È l'Anna di Valeria Golino, nel primo film di finzione di Giuseppe M. Gaudino diciotto anni dopo Giro di lune tra terra e mare, l'anima di tutta la pellicola. Grazie a lei tutto lo sperimentalismo stilistico del regista trova un senso, si armonizza e compie una danza attorno ad un personaggio straordinario interpretato con altrettanta meraviglia. Una prova sorprendente per l'attrice, e non stupirebbe se dovesse portare a casa la Coppa Volpi di questo Festival di Venezia che, a ragione, ospita in concorso Per amor vostro. Gaudino ha voglia di sperimentare e forse osa un po' troppo tra il monocromatico incedere della storia, metafora dello sguardo grigio della protagonista, ed il cromatismo spinto dei cambi scena e di alcuni dettagli. I primi, chiaro riferimento all'iconografia sacra della Napoli del passato che racconta, si uniscono a quel mare fuori dalla finestra - unico elemento non contaminato dal grigiore della vita di Anna. Gaudino spinge sull'estetica e la unisce alla semplicità delle inquadrature, per la maggior parte dedicate alla sua protagonista e agli splendidi comprimari, un cast che funziona e che rende la pellicola sentita, emozionante.

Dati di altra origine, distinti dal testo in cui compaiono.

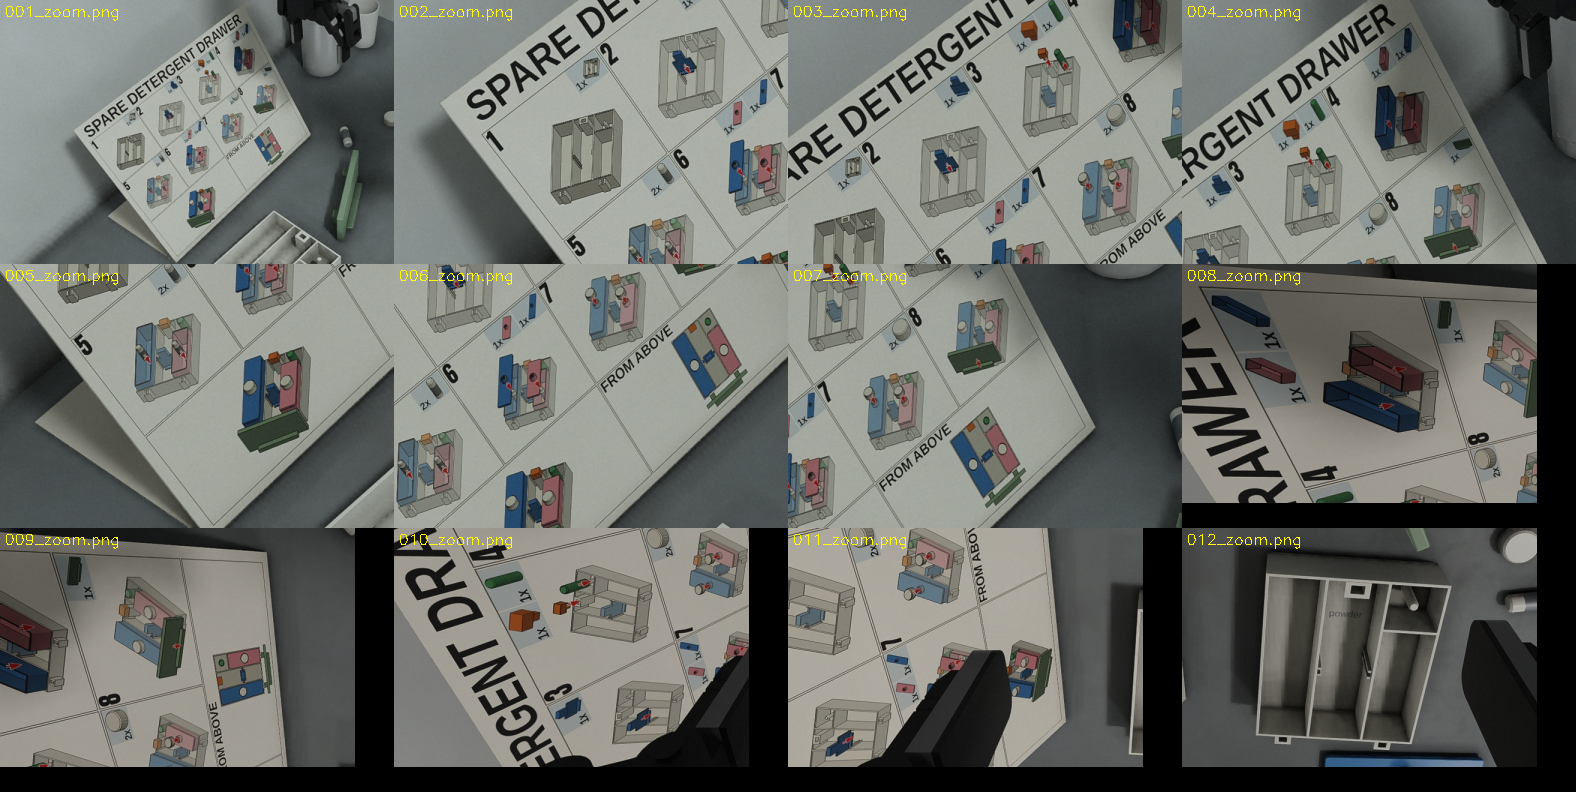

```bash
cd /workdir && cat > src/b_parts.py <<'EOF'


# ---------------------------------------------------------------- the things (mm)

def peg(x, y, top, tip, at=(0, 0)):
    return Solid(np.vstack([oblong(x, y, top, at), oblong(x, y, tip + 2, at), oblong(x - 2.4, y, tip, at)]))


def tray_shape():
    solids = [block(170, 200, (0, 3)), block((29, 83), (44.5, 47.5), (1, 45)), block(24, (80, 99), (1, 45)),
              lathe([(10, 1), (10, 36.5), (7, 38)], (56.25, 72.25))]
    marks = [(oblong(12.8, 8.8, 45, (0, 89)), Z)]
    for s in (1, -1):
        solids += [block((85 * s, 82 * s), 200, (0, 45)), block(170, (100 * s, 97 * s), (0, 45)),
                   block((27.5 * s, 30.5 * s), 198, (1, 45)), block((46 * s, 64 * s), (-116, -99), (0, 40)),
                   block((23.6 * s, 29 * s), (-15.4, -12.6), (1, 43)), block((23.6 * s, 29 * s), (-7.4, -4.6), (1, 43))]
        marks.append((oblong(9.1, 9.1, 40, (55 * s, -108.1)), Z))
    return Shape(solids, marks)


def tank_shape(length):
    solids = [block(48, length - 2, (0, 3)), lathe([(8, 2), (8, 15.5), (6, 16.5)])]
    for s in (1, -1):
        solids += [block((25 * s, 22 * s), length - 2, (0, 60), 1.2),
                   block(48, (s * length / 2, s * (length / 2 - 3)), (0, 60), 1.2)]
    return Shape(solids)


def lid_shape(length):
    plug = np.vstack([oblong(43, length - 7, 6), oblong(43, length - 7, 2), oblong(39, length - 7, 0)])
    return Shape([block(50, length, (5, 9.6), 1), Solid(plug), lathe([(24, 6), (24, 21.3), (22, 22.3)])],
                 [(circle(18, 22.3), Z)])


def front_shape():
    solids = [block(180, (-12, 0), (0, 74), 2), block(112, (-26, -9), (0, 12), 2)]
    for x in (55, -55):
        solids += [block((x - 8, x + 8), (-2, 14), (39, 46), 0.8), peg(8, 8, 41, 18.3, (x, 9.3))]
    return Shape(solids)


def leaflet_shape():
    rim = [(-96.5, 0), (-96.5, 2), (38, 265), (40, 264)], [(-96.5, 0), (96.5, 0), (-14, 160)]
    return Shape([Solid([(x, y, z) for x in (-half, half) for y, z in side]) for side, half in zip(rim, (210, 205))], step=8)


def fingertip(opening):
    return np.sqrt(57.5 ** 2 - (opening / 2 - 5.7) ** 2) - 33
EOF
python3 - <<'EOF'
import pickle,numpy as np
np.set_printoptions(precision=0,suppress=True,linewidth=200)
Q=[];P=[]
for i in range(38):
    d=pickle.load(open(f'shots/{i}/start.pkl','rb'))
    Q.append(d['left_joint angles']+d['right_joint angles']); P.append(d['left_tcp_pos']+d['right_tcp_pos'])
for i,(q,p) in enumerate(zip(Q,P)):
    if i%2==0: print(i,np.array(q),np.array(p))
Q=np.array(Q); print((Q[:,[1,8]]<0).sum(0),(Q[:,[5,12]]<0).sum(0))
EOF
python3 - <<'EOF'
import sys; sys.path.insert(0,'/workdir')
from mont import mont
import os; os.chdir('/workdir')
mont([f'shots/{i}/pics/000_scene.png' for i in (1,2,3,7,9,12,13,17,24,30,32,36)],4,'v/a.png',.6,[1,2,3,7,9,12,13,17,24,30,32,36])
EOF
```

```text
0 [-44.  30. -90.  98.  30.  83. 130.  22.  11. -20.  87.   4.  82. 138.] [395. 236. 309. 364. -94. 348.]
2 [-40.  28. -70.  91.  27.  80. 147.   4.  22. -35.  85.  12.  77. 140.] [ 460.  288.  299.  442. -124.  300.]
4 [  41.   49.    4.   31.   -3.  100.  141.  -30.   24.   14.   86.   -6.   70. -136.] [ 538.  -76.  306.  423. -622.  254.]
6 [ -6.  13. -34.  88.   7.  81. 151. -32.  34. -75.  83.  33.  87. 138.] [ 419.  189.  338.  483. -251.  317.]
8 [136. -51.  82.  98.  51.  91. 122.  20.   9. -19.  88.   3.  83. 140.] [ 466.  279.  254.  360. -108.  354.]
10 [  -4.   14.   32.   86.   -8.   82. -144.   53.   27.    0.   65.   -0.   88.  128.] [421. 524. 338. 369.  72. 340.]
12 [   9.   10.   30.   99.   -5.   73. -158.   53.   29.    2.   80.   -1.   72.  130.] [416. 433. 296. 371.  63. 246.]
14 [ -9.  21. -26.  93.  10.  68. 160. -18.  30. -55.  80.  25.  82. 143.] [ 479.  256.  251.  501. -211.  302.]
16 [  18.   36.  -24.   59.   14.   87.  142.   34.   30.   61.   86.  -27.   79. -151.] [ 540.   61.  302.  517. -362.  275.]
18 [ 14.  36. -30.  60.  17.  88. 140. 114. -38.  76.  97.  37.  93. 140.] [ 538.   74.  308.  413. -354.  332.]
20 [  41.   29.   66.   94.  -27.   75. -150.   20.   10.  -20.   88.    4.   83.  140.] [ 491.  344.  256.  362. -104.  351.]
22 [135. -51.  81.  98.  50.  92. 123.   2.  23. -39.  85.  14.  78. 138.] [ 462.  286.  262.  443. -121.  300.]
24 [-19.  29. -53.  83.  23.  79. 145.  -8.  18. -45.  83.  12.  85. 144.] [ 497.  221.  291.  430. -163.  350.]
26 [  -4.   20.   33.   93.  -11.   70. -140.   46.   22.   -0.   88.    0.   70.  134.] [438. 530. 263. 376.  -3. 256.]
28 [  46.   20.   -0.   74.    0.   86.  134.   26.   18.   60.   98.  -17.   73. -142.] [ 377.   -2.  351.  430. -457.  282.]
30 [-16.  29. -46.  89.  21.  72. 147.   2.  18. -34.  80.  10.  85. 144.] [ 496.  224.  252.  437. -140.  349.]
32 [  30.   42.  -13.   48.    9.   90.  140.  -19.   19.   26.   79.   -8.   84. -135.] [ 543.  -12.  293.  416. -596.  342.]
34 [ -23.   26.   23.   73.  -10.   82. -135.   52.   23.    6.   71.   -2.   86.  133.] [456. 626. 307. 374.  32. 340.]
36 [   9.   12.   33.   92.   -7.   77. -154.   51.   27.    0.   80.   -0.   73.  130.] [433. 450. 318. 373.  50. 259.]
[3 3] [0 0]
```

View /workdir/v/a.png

scavare nella memoria tra ricordi e tradizioni

La memoria sembra essere la chiave per comprendere davvero la realtà di Giuseppe M. Gaudino: quella di una Napoli tutt'altro che marginale, ma al contrario presente negli occhi dei genitori di Anna - credenti e superstiziosi, attaccati ad una realtà fatta di Grazie e ringraziamenti, rituali e benedizioni. Un mondo immobile in cui Anna è avvolta, nella sua vita soffocata da uomini che la sfruttano o che la idolatrano, ma da cui è comunque importante sbarazzarsi per esistere in autonomia. Gaudino costruisce questa consapevolezza pezzo dopo pezzo, accompagna Anna per mano fino alla fine e poi la lancia nel vuoto, a recuperare la spavalderia della bambina che era. Un finale eccessivamente didascalico sia nella forma che nell'estetica, dove il ritrovamento di quel cromatismo perduto nello sguardo della protagonista tradisce un po' il coraggio che il regista aveva dimostrato nel resto della pellicola. Una pellicola di fatto imperfetta a causa di questi piccoli dettagli, non senza sbavature, ma non per questo meno interessante e meno da applausi.

Per Amor Vostro Grazie ad un’interpretazione magistrale di Valeria Golino e ad un’estetica coraggiosa, Giuseppe M. Gaudino porta a casa un melodramma della memoria in una Napoli tra passato e presente, definendo il destino di una donna che si riscopre. Peccando di eccessività in alcune sequenze e perdendo coraggio in un finale eccessivamente dimostrativo Gaudino confeziona una pellicola forse non perfetta ma comunque estremamente piacevole, che rende giustizia ad una storia di riscoperta tutta al femminile.